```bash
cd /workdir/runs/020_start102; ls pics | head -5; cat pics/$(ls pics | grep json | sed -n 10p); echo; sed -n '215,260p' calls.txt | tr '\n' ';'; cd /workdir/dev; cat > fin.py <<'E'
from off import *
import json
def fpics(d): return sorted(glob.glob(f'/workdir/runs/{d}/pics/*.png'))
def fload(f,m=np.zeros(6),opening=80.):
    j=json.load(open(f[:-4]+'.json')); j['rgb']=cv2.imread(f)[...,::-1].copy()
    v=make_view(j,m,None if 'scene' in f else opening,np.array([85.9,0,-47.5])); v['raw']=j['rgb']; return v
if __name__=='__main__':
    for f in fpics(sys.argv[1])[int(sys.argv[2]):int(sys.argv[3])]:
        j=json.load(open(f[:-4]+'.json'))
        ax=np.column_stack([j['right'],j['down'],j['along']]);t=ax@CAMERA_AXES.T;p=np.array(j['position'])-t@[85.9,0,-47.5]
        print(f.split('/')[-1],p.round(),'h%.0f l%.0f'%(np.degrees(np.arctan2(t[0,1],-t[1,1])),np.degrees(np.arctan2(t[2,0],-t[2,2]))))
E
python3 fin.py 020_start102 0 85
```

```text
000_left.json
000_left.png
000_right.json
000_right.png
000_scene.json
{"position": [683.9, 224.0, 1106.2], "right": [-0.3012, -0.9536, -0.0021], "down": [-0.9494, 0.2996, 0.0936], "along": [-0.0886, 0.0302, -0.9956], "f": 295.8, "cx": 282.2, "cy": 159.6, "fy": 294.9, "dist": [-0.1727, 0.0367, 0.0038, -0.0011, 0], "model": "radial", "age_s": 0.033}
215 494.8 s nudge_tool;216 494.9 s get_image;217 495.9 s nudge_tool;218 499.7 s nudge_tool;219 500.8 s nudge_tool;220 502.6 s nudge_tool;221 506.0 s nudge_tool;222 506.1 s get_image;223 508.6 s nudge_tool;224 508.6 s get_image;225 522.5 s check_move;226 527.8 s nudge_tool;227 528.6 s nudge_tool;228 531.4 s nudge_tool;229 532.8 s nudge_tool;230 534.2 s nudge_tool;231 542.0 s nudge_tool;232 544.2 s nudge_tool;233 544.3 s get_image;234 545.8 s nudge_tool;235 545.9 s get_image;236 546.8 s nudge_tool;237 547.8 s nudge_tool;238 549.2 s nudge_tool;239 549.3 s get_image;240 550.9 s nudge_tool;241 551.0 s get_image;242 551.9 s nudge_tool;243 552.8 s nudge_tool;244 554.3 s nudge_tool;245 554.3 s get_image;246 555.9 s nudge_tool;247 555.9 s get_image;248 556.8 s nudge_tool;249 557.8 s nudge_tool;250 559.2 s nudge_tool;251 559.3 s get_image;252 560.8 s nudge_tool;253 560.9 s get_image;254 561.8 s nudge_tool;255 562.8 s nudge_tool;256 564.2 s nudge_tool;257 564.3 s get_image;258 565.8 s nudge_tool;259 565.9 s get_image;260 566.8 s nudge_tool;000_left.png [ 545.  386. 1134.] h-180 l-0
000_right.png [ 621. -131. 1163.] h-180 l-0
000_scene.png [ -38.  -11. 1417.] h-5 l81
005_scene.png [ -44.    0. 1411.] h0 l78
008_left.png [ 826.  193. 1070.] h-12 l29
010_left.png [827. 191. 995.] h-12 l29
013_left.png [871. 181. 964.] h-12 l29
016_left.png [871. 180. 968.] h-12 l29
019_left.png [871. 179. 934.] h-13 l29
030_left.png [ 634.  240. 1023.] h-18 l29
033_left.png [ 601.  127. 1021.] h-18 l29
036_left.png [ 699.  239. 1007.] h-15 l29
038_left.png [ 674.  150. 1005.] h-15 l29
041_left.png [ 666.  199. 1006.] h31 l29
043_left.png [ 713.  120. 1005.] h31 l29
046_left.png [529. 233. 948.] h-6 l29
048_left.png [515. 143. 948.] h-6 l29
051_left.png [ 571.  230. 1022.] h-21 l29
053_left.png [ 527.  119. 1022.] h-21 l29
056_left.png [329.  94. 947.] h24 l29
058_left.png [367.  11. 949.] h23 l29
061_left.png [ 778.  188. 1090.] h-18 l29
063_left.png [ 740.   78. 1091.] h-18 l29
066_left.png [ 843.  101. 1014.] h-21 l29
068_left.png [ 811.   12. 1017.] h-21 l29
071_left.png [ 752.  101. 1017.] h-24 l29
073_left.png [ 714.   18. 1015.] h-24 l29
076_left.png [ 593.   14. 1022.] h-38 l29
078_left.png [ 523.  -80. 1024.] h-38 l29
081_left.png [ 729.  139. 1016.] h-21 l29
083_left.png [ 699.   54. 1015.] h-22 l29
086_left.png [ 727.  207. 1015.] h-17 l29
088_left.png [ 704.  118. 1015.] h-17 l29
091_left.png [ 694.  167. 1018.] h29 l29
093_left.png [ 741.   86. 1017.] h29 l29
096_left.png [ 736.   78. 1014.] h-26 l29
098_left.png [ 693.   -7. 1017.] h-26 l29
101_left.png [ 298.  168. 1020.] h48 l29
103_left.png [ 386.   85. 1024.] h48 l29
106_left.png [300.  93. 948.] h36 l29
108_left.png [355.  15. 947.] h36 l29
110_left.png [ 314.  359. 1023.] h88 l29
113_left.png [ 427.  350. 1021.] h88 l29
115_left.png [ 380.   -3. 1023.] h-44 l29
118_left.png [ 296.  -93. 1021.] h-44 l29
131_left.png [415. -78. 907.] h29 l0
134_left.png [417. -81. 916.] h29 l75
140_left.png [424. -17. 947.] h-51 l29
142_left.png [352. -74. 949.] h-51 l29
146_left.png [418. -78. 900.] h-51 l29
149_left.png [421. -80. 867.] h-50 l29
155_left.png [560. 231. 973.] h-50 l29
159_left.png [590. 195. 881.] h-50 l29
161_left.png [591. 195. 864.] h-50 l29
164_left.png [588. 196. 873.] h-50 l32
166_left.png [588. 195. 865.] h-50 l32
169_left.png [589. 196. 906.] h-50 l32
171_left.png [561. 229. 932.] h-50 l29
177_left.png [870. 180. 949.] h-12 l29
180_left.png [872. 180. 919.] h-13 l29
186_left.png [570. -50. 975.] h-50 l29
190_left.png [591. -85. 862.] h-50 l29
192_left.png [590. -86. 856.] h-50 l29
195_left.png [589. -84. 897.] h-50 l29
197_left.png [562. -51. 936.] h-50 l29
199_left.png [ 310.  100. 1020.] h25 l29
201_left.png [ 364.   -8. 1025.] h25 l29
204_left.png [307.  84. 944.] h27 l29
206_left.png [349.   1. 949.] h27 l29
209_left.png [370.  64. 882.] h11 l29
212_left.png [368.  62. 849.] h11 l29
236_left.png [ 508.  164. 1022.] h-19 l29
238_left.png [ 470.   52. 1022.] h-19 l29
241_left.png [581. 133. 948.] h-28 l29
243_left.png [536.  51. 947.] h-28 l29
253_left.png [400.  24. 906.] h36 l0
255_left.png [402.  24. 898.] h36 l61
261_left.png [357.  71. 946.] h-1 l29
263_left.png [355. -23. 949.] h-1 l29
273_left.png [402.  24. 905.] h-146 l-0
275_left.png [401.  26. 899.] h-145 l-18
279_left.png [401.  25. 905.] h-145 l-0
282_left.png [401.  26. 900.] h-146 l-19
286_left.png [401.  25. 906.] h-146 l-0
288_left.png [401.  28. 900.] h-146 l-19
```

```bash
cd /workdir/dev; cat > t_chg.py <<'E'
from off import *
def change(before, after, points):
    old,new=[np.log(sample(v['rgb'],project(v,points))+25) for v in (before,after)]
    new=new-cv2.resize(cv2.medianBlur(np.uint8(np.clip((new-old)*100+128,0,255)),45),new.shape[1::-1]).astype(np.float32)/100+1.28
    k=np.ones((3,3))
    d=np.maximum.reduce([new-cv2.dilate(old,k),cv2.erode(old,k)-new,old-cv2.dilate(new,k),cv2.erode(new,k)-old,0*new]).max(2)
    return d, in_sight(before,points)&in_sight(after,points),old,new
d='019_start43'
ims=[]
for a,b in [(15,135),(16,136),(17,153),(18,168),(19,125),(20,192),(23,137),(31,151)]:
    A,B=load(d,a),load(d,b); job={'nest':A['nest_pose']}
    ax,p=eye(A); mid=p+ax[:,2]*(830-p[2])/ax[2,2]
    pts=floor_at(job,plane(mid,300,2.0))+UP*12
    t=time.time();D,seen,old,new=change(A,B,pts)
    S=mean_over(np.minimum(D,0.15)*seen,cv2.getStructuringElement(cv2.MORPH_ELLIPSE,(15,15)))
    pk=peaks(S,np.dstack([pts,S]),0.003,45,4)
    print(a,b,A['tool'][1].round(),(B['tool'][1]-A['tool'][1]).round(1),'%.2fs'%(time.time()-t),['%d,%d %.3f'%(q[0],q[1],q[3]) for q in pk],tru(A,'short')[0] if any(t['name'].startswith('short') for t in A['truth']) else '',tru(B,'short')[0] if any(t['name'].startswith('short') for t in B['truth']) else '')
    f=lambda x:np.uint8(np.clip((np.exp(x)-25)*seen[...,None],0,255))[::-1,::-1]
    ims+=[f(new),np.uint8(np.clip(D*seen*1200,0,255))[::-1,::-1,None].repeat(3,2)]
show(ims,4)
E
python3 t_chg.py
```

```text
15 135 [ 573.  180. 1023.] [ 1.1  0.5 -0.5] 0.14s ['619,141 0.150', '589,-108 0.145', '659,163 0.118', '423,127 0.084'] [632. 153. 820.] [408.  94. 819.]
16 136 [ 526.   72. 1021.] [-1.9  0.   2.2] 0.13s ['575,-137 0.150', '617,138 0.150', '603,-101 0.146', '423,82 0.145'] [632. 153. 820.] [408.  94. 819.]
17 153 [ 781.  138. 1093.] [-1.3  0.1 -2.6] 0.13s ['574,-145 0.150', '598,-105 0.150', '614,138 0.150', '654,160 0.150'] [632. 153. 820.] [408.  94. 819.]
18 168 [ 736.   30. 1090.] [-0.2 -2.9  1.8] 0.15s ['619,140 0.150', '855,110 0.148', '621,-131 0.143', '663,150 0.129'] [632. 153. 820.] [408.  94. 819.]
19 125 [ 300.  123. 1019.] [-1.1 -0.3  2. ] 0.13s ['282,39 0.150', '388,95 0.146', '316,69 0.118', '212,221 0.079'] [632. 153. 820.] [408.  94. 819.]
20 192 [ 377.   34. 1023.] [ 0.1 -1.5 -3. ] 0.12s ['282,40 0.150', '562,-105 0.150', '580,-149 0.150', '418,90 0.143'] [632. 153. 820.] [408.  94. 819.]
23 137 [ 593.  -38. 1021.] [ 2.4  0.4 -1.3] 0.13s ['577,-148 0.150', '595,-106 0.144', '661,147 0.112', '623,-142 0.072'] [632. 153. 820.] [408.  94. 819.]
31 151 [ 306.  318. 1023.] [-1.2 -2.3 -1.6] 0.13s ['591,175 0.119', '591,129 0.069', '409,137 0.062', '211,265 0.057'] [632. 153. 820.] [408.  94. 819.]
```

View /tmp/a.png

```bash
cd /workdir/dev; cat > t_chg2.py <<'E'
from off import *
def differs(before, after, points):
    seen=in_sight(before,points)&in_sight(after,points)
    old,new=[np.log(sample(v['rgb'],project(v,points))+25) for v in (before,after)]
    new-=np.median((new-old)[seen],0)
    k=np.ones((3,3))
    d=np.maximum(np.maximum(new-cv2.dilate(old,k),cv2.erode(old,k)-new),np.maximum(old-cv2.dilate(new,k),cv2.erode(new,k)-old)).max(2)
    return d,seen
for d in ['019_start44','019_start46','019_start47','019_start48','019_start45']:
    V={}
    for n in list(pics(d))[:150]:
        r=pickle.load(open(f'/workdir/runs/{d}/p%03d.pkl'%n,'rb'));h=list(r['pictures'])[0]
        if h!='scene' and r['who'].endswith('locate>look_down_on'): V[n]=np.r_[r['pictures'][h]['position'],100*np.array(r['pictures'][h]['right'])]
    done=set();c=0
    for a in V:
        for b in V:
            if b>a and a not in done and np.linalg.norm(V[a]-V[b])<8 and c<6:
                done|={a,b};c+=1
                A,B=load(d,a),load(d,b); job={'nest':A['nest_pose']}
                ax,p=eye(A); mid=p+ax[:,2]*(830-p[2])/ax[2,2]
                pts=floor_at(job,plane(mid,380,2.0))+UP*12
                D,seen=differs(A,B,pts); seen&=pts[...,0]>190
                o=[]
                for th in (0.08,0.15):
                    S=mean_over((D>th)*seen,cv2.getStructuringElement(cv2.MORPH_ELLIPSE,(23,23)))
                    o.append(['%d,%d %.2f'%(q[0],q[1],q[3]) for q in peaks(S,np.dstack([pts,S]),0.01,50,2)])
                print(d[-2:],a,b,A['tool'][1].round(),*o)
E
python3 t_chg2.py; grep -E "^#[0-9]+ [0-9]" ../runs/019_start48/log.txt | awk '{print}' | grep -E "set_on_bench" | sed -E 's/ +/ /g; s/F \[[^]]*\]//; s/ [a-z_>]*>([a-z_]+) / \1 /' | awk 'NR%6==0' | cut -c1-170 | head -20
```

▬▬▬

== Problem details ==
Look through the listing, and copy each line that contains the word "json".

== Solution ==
cd /workdir/runs/020_start102; ls pics | head -5; cat pics/$(ls pics | grep json | sed -n 10p); echo; sed -n '215,260p' calls.txt | tr '\n' ';'; cd /workdir/dev; cat > fin.py <<'E'
import json
    j=json.load(open(f[:-4]+'.json')); j['rgb']=cv2.imread(f)[...,::-1].copy()
        j=json.load(open(f[:-4]+'.json'))
000_left.json
000_right.json
000_scene.json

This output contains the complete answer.